The Daria Diaries

Left the town of Highland this morning with no regrets, looking forward to the move to Lawndale with excitement and anticipation. Then I remembered my family was coming too. I felt the need to bring along a memento of my former life, so I removed the front doorknob when no one was looking and slipped it into my jacket pocket. I hope the new owners don't have their hearts set on a lot of going in and out.

Quinn had filled the car trunk and half the backseat with wardrobe overflow, so I had to ride in the moving van. The movers were pretty cool. They let me be the lookout while they stopped to run a quick errand in the warehouse district. When they got back, they offered me a new microwave oven as a token of their gratitude, but I said no. Sure, you tell yourself it'll be just for popcorn, but the next thing you know you're steaming fresh broccoli.

By the time we pulled up at the new house, Quinn had already claimed the so-called "normal" room. I was left to inhabit the room that had belonged to the former owner's schizophrenic mother. It's extremely creepy, with padded walls and sawed-off bars on the windows... as usual, my sister has played right into my hands. Mom says she's going to redecorate my room. Probably right after she gets around to signing my third-grade report card.

The house is bigger than our old one, which is good because it'll be easier to avoid Quinn. The phones are hooked up (the people who bought our old house already called up looking for their doorknob). And from what I've seen of Lawndale, it looks like a pleasant, typical suburban town. A nice place to raise a normal family.

Somebody please help me.

* * * * *

Started school this week. It's reassuring to know that no matter where you go, kids are the same... stupid and shallow. Shockingly, Quinn fit in immediately; now she's managed to convince her new friends that it's just a coincidence that two girls named Morgendorffer happened to start school on the same day. I kind of admire her for that. The way you'd admire Attila the Hun for being focused.

Not everyone here is friendly and popular. There's this one girl named Jane who is snide, antisocial, and resentful. Finally, a friend. Jane invited me over after school to watch Sick, Sad World and help barricade the front door in case someone tried to foreclose on the house. (Her parents are out of the country for a few months and forgot to leave the mortgage payments.) I met her brother, Trent. He's a musician, which means he sleeps all day and doesn't have a job. This is a cool family.

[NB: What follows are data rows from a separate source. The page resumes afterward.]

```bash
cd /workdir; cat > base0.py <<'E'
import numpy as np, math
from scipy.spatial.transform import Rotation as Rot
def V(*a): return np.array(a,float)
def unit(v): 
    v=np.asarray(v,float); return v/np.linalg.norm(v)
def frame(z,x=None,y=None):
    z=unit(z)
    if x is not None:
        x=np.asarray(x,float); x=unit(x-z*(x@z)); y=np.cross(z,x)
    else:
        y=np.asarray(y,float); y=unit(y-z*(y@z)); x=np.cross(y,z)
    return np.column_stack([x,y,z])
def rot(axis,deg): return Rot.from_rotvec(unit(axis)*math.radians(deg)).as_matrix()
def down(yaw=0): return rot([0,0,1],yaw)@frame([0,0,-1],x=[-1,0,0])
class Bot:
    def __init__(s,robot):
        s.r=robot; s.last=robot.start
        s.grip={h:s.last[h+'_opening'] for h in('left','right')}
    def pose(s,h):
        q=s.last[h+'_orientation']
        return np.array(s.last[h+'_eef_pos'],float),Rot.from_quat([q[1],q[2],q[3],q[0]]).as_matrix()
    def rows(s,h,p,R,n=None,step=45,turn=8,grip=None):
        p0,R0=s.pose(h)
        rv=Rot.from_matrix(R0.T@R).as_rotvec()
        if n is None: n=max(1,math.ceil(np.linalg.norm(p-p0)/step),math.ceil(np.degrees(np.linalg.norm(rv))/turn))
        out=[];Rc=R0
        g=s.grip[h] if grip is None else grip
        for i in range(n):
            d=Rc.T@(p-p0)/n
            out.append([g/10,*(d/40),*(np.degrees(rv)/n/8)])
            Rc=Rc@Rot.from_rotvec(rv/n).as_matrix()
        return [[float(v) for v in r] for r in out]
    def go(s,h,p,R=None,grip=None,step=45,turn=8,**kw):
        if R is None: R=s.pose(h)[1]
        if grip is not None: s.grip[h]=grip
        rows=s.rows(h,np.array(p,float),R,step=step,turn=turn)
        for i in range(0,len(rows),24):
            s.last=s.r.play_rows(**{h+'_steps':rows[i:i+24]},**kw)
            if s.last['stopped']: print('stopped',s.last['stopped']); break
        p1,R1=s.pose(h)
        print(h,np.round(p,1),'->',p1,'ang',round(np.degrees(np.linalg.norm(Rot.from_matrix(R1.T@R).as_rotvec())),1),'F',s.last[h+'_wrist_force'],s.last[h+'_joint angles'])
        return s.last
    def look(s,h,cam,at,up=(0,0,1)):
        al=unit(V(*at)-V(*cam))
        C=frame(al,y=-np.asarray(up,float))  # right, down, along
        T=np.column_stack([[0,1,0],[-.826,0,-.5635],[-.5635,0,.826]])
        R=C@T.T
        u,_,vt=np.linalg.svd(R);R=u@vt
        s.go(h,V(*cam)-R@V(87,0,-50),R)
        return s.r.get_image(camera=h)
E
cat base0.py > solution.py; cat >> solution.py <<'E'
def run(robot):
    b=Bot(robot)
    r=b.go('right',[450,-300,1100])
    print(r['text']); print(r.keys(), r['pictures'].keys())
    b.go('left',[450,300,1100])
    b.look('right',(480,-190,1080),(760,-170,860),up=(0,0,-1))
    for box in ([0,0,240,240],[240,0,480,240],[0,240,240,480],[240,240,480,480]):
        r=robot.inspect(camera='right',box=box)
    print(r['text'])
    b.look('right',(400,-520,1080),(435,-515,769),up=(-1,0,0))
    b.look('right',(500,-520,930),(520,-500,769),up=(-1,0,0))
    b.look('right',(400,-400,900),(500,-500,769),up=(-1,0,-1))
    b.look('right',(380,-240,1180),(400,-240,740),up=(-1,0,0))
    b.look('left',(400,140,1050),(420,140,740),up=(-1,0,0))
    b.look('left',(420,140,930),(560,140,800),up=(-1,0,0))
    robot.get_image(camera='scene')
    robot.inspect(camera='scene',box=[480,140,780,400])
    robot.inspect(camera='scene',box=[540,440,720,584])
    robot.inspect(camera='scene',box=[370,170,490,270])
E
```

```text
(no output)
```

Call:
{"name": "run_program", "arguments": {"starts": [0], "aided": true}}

Trent started talking to me, and the conversation was going pretty well until he fell asleep. Jane says that's his worst habit, and that it's really annoying when he does it while driving. But Trent asleep is more interesting than Quinn awake.

Hmm, maybe I'd better burn this page. I'd hate for this diary to come back to haunt me when I'm nominated to the Supreme Court.

* * * * *

Life in Lawndale is as exciting as ever. That's the problem.

My family is active and busy. Mom has thrown herself into home and work, except for the home part. Dad has thrown himself into reading the paper at the table. Quinn has threatened to throw herself in front of a train if she's not allowed to date on weeknights.

I've got the daily routine down pretty well now. Go to school, avoid making eye contact with teachers, get called on anyway. Walk halls between classes, be ignored by other students. Go home, listen to parents' frantic messages on answering machine about working late, watch TV. It's a good life. I just hope I can keep up the frenetic pace.

Occasionally I think about doing something to change my situation, but where am I going to get hold of a Stealth bomber?

* * * * *

Lying here on my bed, staring at a fascinating crack in the ceiling, I consider the past year. I've left a place where I don't fit in and moved to a whole new place where I don't fit in. I've made a new friend who is equally unpopular, so that together we really drive people away. And, thankfully, I can always count on my family... to make me want to join the Witness Protection Program. Yes, things have really improved in the last twelve months. By which I mean they haven't gotten any worse.

At least keeping this journal has been a valuable experience. Maybe I flatter myself, but I think I could be a professional writer if I put my mind to it. A bitter, angry hack who starts fistfights at cocktail parties - I could do that job.

Anyway, the sun is setting, the moon is rising, and I can hear the lonesome sigh of the wind outside my window - no, wait, that's Quinn's blow dryer. The future is an enormous question mark, and I don't know what lies ahead. I only know that if it moves, I'm shooting it.